Proaño dice que su gusto por la colección empezó hace tiempo. “Los pesebres que más me gustan son los pequeñitos. Me fascinan. Llevo 10 años coleccionando. Muchos de los pesebres son comprados y regalados”.

Las miniaturas que representan el sentido de la Navidad aparentan tomar una  forma distinta  hasta en un fréjol, en las hojas de un choclo, en tagua, en figuras de chocolate...
 
Oswaldo Molina, cuñado de Proaño, explica que él fabricó un pesebre artesanal lo más pequeño que pudo para regalar a Proaño. Él y su esposa Martha Proaño conocen de la afición por los pesebres pequeños de María.

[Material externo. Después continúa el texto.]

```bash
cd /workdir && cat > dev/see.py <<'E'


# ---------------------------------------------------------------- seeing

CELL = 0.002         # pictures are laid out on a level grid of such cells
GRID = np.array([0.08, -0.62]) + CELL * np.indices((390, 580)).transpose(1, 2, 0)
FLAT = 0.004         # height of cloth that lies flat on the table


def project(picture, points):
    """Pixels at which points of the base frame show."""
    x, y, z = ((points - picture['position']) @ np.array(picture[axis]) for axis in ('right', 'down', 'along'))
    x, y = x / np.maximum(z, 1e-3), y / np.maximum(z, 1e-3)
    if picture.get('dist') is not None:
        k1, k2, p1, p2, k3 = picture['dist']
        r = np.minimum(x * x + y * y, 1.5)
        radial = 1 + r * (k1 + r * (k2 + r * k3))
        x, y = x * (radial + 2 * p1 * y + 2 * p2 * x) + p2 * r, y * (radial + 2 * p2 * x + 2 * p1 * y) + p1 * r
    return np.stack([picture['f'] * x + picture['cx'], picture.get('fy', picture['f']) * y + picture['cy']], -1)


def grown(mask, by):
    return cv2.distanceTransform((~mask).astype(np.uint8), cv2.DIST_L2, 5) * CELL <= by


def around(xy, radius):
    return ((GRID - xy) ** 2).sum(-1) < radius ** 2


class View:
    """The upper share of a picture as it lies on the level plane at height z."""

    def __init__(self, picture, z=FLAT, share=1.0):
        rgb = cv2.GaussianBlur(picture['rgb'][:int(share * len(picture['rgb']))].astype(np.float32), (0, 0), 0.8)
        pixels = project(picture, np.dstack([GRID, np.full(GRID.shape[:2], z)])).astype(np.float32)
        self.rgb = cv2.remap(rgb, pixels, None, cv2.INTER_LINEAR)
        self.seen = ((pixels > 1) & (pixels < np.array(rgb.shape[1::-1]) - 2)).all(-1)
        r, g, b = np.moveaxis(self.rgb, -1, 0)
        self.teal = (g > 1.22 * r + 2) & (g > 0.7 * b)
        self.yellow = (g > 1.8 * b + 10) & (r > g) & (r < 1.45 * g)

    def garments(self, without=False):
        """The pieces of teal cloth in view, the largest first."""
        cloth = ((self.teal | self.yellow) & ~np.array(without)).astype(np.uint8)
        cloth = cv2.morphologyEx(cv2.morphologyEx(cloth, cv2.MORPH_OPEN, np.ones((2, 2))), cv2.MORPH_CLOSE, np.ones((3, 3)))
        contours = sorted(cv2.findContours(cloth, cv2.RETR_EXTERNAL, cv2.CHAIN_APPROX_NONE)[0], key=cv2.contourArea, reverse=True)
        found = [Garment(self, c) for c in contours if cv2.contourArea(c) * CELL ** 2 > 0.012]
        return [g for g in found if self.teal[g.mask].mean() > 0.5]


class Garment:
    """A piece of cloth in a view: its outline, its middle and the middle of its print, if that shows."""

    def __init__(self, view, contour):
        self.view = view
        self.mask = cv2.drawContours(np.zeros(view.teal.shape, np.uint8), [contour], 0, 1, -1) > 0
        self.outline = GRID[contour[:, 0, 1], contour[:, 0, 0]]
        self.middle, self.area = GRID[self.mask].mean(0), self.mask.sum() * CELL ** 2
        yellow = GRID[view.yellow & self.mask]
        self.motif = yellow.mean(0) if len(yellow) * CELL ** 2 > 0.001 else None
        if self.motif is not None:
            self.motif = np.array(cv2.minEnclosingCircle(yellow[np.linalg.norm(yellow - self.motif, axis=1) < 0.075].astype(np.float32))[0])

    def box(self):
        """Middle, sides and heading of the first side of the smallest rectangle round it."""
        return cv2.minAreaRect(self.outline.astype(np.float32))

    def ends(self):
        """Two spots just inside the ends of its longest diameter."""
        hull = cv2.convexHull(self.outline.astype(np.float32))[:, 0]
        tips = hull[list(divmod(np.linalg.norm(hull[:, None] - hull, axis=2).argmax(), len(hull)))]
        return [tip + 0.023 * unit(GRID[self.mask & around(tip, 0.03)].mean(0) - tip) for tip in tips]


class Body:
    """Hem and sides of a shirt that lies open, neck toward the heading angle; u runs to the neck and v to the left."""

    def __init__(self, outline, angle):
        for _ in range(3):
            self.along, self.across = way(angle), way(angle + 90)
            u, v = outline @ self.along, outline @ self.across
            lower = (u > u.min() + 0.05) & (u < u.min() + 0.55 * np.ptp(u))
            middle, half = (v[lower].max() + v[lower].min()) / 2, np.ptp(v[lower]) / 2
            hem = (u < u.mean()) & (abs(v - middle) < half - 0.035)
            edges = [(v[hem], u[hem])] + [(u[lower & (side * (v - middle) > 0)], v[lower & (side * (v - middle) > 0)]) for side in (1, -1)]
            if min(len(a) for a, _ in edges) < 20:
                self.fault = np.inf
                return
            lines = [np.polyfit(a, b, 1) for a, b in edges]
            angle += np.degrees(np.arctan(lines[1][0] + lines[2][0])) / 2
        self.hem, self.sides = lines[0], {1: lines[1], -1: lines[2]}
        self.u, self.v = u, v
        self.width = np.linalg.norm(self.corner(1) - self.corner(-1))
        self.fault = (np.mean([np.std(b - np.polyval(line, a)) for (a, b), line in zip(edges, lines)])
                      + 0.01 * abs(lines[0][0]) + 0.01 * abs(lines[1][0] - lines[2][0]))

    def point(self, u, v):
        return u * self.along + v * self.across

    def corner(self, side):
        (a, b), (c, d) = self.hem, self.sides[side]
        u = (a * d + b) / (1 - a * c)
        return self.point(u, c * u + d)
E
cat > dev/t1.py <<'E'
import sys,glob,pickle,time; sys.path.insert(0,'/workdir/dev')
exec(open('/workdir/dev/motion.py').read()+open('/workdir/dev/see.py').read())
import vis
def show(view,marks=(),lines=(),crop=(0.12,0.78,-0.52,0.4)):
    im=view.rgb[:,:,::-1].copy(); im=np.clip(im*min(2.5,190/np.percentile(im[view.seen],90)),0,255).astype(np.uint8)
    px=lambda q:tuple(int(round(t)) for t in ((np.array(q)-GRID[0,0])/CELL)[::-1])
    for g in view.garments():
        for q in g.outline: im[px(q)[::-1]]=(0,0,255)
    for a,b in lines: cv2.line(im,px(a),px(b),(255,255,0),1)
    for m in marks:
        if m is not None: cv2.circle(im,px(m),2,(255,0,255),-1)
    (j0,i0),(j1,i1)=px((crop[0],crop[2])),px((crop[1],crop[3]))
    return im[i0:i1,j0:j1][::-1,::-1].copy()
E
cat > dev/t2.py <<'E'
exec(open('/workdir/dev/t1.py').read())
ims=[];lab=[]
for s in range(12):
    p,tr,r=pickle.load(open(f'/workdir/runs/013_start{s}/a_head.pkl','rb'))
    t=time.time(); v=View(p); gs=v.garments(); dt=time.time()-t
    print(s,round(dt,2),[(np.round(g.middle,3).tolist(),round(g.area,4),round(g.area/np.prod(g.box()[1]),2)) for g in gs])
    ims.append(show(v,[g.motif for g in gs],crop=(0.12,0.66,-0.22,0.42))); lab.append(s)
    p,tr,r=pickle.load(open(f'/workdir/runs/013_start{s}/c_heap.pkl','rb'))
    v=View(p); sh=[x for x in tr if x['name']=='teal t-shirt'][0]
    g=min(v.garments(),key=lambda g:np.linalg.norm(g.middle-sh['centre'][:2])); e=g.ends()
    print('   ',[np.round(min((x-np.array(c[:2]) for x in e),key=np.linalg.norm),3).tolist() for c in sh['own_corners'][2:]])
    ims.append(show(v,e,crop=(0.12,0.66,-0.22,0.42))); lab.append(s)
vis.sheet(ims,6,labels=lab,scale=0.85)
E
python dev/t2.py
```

El gusto por coleccionar los nacimientos diminutos creció más  en la universidad. “Cuando María  pisó la Facultad de Arquitectura de la Universidad Central, le atrajo el arte de dibujar en cualquier material las figuras navideñas”, manifiesta Molina.

A los 52 años ya empezó a sentir el gusto especial por ir juntando  los pesebres hechos en todo material. Ahora, a sus 62, la colección es numerosa.

Hay pesebres que han sido traídos de Alemania, Italia, Estados Unidos, Bolivia, México y hasta de la misma tierra donde nació Jesús. “Es una pasión por ese espíritu navideño de esta época. Yo he viajado a Belén, a conocer dónde nació Jesús”.

La llamativa colección se exhibe solo para conocidos y familiares de Proaño. Sin embargo, Verónica Echegaray fue una de las personas que le aconsejó abrir un minimuseo por los numerosos pesebres. Echegaray fabricó un nacimiento especial hecho en papel.
 
Pero los nacimientos son a varias escalas. El último  le llegó desde Estados Unidos y  lo instaló en las gradas. En el otro pesebre más grande, en la misma sala del segundo piso, están tres figuras que llevan decenas de años ocupando un espacio en el musgo.

Uno de los recuerdos más añorados por María es la Navidad de años atrás. Allí, dice, escribían cartas al “Niñito” y le pedía regalos por la época. Otra de las costumbres era ubicar zapatos viejos junto al árbol. “Ahí no se compraba juguetes en los centros comerciales de la ciudad “.

Esta Navidad, la agenda de la familia Proaño será distinta. Saldrán a recorrer la ciudad y a compartir la Nochebuena en familia.